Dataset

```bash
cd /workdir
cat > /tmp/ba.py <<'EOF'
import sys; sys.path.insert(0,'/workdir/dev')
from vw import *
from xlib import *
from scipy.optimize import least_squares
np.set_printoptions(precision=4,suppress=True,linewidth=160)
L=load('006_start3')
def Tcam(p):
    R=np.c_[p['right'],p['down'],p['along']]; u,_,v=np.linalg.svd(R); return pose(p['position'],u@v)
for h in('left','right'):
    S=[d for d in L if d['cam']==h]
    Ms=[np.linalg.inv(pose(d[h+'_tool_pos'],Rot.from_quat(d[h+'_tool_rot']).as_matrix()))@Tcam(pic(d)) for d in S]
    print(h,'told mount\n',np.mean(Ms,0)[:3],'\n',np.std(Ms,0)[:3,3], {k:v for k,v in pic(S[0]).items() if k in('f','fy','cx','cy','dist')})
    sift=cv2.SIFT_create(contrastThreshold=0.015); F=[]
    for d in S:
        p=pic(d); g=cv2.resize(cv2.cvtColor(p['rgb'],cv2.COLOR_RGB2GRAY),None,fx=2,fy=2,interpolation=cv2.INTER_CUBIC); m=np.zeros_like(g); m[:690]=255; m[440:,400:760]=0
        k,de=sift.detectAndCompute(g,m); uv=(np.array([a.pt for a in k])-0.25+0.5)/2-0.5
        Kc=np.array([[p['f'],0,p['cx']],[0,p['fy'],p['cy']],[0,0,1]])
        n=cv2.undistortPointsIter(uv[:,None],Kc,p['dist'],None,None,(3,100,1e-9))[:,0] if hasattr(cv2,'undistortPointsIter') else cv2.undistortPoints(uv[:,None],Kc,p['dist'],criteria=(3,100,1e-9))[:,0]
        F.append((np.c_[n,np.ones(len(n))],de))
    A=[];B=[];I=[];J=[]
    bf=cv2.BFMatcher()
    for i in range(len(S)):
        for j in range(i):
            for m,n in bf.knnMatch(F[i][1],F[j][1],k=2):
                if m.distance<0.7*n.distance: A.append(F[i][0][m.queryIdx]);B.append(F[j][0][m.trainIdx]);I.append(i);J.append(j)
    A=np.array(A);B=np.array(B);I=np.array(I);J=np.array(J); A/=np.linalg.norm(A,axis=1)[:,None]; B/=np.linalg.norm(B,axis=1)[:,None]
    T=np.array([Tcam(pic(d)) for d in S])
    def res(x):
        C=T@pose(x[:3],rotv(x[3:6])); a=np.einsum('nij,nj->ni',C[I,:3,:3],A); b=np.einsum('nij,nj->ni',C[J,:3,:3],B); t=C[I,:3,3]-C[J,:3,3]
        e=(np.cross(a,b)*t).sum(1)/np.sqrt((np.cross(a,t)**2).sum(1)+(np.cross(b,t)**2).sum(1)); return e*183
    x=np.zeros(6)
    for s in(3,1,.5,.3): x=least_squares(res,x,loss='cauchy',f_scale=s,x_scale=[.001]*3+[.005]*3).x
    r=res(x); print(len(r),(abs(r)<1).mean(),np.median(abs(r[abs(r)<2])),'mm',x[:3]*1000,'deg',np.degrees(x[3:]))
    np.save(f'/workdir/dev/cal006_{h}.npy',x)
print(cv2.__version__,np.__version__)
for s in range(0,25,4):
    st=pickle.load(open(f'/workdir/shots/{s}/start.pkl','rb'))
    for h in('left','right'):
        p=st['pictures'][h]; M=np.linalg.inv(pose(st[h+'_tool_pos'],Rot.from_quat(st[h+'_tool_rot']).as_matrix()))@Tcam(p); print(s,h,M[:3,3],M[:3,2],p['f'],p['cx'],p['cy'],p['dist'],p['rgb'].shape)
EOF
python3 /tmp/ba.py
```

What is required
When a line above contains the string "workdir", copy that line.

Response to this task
cd /workdir
import sys; sys.path.insert(0,'/workdir/dev')
    np.save(f'/workdir/dev/cal006_{h}.npy',x)
    st=pickle.load(open(f'/workdir/shots/{s}/start.pkl','rb'))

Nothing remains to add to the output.